During the fall of 2012, the northeastern U.S. endured what’s considered the most expensive natural disaster in the history of the country. Hurricane Sandy struck New Jersey, New York, Connecticut and other states. Government experts estimated that up to 12 inches of precipitation fell between Oct. 29 and Oct. 31. By Nov. 30, more than 100 people died.
In the aftermath, citizens had to deal with extensive flood cleanup. However, there’s more to worry about than water damage in the buildings. The actual flood waters themselves may have carried toxic waste away from isolated sites and into residential areas, increasing the risks for asbestos exposure and other hazards. News12 New Jersey recently caught up with the city of Little Ferry, where health experts warned residents about the new dangers that may be lurking in their soil.
Contaminants may be ‘entering the food chain’
The residents of Little Ferry are worried because during Hurricane Sandy, flood waters coursed through the neighborhood from areas that are deemed Superfund sites. Superfund sites are places that the U.S. Environmental Protection Agency has dubbed worthy of attention as a cleanup site due to the presence of toxic materials, including asbestos. These are often the locations of former industrial complexes.
Even after the water receded, residents are still concerned about what may have been left behind in their soil.
Here’s what homeowner Regina Coyle told News12 New Jersey about her vegetable garden:
“I’m afraid of the lead, I’m afraid of the possible arsenic, those kinds of things entering the food chain.”

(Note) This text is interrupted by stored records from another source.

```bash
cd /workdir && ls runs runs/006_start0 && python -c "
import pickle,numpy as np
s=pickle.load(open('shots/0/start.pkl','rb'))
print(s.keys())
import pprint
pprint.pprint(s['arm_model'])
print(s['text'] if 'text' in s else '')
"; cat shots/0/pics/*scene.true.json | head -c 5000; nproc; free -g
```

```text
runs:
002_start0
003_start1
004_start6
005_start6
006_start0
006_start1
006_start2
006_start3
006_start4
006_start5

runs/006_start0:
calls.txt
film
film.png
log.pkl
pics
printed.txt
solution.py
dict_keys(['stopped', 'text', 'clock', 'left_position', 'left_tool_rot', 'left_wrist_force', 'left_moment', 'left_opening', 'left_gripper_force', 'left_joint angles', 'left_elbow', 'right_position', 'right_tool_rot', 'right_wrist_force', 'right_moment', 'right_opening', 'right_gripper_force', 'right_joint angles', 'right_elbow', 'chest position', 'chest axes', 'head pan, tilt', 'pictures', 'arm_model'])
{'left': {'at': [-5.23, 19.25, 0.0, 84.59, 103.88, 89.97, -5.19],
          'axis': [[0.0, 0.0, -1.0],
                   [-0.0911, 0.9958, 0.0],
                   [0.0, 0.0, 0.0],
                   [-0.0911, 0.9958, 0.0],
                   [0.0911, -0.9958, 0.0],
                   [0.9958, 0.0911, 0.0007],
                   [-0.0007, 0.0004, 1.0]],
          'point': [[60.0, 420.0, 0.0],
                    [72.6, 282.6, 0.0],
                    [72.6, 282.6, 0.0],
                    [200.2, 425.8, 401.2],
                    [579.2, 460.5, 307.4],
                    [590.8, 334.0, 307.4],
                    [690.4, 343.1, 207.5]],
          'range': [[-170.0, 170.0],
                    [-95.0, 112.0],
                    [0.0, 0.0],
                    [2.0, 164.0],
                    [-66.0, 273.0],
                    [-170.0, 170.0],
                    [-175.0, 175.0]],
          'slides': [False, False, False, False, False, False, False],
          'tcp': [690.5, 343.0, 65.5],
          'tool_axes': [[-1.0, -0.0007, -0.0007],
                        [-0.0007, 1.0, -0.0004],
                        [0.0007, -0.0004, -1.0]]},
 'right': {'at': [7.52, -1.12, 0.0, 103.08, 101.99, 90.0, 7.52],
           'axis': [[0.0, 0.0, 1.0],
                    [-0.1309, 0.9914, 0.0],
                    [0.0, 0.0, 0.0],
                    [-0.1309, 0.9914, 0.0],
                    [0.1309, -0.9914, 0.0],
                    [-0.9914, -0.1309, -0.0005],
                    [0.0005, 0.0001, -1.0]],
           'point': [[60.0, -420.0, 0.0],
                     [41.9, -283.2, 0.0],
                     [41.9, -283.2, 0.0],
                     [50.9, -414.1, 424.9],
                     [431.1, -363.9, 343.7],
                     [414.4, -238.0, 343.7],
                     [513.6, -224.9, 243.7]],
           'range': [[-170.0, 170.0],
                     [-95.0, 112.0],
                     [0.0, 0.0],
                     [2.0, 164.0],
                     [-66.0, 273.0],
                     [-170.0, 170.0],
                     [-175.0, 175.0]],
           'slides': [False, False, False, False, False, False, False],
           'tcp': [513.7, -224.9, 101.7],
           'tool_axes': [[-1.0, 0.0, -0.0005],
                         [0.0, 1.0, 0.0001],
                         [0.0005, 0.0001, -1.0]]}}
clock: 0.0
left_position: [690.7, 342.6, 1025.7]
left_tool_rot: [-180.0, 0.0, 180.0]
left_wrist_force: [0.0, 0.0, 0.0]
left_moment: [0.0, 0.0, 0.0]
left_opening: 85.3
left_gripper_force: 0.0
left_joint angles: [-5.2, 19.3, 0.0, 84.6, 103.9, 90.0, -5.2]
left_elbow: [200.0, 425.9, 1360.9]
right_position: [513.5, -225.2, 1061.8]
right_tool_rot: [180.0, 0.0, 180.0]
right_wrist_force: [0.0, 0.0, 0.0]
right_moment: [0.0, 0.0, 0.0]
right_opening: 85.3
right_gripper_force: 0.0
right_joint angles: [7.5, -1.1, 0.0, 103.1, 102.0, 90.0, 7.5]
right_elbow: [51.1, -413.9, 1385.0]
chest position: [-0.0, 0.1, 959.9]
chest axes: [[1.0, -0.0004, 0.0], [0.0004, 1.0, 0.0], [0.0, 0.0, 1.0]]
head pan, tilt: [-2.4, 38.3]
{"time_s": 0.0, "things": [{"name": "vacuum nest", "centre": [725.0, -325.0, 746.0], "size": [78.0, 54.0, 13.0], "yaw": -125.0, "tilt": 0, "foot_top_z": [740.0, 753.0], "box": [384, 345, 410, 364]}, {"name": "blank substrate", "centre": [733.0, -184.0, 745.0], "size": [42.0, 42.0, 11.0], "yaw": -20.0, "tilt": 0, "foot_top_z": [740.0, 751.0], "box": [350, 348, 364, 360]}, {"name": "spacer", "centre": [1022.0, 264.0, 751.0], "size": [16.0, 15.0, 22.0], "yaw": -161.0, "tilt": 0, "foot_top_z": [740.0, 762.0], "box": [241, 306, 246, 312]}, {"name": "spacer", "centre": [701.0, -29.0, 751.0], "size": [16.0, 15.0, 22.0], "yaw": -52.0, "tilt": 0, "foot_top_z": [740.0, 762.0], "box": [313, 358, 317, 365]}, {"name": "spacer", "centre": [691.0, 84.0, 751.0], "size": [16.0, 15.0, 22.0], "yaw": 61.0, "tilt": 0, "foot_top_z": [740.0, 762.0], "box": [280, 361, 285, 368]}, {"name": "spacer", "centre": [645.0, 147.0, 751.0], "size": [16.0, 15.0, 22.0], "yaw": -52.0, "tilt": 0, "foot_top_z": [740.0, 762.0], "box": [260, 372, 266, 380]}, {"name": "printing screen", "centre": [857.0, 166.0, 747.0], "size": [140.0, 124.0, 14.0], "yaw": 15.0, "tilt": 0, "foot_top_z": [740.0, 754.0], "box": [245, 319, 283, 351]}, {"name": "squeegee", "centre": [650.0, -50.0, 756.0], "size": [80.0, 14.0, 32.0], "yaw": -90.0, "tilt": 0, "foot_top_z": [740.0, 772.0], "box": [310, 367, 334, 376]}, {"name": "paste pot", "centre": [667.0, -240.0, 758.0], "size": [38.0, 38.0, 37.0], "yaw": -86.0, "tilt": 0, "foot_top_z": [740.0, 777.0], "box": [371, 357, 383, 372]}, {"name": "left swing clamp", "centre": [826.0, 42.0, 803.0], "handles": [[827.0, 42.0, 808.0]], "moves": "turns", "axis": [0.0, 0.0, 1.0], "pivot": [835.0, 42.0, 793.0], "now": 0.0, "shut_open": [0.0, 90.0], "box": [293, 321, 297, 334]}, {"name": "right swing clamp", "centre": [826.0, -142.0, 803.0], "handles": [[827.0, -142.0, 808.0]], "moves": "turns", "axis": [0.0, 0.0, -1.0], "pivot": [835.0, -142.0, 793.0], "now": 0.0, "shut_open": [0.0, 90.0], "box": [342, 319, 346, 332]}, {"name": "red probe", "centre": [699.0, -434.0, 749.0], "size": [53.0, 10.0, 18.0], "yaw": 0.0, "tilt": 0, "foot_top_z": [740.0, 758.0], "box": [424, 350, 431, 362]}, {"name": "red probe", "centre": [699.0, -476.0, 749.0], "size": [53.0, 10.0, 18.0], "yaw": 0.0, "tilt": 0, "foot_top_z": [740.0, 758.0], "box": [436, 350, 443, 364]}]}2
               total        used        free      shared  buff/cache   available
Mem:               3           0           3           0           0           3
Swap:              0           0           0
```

Furthermore, the environmental group Climate Central estimated that Hurricane Sandy spread 5 billion gallons of raw sewage throughout New Jersey alone.
Government and environmental groups offered conflicting accounts of how genuine the health threats from the soil are. The EPA said that toxin-tainted soil at the Superfund sites was confined to areas that were off-limits to the public, but conceded that this was only based on visual inspections rather than lab tests. Meanwhile, the company RTK Environmental Group warned the news source that soil samples at different sites found contamination levels that are triple what’s acceptable.
There’s disagreement over the value of soil testing in this case because the flood waters covered a wide area, and academic experts warn that normal test results may not cover all the grounds. In the meantime, Bergen County Health officials advise gardeners to grow their vegetables using potted soil in containers raised off of the ground.
Remember these other cleanup tips
During any disaster that involves property damage – flooding, storms, earthquakes, fires and so on – it’s important to remember that debris of any sort may be tainted with asbestos. Handling this waste can increase the risk for fatal illnesses, including malignant mesothelioma.
If you suspect a building or house damaged in a disaster contains products tainted with asbestos, contact your local public health authorities to let them know. If the asbestos is still in your house, they can advise you on the best way to take care of it, which may involve either repairing it or removing it – two processes that you shouldn’t attempt to do on your own. Containing the asbestos usually involves sealing or covering the products within a leak-free material.